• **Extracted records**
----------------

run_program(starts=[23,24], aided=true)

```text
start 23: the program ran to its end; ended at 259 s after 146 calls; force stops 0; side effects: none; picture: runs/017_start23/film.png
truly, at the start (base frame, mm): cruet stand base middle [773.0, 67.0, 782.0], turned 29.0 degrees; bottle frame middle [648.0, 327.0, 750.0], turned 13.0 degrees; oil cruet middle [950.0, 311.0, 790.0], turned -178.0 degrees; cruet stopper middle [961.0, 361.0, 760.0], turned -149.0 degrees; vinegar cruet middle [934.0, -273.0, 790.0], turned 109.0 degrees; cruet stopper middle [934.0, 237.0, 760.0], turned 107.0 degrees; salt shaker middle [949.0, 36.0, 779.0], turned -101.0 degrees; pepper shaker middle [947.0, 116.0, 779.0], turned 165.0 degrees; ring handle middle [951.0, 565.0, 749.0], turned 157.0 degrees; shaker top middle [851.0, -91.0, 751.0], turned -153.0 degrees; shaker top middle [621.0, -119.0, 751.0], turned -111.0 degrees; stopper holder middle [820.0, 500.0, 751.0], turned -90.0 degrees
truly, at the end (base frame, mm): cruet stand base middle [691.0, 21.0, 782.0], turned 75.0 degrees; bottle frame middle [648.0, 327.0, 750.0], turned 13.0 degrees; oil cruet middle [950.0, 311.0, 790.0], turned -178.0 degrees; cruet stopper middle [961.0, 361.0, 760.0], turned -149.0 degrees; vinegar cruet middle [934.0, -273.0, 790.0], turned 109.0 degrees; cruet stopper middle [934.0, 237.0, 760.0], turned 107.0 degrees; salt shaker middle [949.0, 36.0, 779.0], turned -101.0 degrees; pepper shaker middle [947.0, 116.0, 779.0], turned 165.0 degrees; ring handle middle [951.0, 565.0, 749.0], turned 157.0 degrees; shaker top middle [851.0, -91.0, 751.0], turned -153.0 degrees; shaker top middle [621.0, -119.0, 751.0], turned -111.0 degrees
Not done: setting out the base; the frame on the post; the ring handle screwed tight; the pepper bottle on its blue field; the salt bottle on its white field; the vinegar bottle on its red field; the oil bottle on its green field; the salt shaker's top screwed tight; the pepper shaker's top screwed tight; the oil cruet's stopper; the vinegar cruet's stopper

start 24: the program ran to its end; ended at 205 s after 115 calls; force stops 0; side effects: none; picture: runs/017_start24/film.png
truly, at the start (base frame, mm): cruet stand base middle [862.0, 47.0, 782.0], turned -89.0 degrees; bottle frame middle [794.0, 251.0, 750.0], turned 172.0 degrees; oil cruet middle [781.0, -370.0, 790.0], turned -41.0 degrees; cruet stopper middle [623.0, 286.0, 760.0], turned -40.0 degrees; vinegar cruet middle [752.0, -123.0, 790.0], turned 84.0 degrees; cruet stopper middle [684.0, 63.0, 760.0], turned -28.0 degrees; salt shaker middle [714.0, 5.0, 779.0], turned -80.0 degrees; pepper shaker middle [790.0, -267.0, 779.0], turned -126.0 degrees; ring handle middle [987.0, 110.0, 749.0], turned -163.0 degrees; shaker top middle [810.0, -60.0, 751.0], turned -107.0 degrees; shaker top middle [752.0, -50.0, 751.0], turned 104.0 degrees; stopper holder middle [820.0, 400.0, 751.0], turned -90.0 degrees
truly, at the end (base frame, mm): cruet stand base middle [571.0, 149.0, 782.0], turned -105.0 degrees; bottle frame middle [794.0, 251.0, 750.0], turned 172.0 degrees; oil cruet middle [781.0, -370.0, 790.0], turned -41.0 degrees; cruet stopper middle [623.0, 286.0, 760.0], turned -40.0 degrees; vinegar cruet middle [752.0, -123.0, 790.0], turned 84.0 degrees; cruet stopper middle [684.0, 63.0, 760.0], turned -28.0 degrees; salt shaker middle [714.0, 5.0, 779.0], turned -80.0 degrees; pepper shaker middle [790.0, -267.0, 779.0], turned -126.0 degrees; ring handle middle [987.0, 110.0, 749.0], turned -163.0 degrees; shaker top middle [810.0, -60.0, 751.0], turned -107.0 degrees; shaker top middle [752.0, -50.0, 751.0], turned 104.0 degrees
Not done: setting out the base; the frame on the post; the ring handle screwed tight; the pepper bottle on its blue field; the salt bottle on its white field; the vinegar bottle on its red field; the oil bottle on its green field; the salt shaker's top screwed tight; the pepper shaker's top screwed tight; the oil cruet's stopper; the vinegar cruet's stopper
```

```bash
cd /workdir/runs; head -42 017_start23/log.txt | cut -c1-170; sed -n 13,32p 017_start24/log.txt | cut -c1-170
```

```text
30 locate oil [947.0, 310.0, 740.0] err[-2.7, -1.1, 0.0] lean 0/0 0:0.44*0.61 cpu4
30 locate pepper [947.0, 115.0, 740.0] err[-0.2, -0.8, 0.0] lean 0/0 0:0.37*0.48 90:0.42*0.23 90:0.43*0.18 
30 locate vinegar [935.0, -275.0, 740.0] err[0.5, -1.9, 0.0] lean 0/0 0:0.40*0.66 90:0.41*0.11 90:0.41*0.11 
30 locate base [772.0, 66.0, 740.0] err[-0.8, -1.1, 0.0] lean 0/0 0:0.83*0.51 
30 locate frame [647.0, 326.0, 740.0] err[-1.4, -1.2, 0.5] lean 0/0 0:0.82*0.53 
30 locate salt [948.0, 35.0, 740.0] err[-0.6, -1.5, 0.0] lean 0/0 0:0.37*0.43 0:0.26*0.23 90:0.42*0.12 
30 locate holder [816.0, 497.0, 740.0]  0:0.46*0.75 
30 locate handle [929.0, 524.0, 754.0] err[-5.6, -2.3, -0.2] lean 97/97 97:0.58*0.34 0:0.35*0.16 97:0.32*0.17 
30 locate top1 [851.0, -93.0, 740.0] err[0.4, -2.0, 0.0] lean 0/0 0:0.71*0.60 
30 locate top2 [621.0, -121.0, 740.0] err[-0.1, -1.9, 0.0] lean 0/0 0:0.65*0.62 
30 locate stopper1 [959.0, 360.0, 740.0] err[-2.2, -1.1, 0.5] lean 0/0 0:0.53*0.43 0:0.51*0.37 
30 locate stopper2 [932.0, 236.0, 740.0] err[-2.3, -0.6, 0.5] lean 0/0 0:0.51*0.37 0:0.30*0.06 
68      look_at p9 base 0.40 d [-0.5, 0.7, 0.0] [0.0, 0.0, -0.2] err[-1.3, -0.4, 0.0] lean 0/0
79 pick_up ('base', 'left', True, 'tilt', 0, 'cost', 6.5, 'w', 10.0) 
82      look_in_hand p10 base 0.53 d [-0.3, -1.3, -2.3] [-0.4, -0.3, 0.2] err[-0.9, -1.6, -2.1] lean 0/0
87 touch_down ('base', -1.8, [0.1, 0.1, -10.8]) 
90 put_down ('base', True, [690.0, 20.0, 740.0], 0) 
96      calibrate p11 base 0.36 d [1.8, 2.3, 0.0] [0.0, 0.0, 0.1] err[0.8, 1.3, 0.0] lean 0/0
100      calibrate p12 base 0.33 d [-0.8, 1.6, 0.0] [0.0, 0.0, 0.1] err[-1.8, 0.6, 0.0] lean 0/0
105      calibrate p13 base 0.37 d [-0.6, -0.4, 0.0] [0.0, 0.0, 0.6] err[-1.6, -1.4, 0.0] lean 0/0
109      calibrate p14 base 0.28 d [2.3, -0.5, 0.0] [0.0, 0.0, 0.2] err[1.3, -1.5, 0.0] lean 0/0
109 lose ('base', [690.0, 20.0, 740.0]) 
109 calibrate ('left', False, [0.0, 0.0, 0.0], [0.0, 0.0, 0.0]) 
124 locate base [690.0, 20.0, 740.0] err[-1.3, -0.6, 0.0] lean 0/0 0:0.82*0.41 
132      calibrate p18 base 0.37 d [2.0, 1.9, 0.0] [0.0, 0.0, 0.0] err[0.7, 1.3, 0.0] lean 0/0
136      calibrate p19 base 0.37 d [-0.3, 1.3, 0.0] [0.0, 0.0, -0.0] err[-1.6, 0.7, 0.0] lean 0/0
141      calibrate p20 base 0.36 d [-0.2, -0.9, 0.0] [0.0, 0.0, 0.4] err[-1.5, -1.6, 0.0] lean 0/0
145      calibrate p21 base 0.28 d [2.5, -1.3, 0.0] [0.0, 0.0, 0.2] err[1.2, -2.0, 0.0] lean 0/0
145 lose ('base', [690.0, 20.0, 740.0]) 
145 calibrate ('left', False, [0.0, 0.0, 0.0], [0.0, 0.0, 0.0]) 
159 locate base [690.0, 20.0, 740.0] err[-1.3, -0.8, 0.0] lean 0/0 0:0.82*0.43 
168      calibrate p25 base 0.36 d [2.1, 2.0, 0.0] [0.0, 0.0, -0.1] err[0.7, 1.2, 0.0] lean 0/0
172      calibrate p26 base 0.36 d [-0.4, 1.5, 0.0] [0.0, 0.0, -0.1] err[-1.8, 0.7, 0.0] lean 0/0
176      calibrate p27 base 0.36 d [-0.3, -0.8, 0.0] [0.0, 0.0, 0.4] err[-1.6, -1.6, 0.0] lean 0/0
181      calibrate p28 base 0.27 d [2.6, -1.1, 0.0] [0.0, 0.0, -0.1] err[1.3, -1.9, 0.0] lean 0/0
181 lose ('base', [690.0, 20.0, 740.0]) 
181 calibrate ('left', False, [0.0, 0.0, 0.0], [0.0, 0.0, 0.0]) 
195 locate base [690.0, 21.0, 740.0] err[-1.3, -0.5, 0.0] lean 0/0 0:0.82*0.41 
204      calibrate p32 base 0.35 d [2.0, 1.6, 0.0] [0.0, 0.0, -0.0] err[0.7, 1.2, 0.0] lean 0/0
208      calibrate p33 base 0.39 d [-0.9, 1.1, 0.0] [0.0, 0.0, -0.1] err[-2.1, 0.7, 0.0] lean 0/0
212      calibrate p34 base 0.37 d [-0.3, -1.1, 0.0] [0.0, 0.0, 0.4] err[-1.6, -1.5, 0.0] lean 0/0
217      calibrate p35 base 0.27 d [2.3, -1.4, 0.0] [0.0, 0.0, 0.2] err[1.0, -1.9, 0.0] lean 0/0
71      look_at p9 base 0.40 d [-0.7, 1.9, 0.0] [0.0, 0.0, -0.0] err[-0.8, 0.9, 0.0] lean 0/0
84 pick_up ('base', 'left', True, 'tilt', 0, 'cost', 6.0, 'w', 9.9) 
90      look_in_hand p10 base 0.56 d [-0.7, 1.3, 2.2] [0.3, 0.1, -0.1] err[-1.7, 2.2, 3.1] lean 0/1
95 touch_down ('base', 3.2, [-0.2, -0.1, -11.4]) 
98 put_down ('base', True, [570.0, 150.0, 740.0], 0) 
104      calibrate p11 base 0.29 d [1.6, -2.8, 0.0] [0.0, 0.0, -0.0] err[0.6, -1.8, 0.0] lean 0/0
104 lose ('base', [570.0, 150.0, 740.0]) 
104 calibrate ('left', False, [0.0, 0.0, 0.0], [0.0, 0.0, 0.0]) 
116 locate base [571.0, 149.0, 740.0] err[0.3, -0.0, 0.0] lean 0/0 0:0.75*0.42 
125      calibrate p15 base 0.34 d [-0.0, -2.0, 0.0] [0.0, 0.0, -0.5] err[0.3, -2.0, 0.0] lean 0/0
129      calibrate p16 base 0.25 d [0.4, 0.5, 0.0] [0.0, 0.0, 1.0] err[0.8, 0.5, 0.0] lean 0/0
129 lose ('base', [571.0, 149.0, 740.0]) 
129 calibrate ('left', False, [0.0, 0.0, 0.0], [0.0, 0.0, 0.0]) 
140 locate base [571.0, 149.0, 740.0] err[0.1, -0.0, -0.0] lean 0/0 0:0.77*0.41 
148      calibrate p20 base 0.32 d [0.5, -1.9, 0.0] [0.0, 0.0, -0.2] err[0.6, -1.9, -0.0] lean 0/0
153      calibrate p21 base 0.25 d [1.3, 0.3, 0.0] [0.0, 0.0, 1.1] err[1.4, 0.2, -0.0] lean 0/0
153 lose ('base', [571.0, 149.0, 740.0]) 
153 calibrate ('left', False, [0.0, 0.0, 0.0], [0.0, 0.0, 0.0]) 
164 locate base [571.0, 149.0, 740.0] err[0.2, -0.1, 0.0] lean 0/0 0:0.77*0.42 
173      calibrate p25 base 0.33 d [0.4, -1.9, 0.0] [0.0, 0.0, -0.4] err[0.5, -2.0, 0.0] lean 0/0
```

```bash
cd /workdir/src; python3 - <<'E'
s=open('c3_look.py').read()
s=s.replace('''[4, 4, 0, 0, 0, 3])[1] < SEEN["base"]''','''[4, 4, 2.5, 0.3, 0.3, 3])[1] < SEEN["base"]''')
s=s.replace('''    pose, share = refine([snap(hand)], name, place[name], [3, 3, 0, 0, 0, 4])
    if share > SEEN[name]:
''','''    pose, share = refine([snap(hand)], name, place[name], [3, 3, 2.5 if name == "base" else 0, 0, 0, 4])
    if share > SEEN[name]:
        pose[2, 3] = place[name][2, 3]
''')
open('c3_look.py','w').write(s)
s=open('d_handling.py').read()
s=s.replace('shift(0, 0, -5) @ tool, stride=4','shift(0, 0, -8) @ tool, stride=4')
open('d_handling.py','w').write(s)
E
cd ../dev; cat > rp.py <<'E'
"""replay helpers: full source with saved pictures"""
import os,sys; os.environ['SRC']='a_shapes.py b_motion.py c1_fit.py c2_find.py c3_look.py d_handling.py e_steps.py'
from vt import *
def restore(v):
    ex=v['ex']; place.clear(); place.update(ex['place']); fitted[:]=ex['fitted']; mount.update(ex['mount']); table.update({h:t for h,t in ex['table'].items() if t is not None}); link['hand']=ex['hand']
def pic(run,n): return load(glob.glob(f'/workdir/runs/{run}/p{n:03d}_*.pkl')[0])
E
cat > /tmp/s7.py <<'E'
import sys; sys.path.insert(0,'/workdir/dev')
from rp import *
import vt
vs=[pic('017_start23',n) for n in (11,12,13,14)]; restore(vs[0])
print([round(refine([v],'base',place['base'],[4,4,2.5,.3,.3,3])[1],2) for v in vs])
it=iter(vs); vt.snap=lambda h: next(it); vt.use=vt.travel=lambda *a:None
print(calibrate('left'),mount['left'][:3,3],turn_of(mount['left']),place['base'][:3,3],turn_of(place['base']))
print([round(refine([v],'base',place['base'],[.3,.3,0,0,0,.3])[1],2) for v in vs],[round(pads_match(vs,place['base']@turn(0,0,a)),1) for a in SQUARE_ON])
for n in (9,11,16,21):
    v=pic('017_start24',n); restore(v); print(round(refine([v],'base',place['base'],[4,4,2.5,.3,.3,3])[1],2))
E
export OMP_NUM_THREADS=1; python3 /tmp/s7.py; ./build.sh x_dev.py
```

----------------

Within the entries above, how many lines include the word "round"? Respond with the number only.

3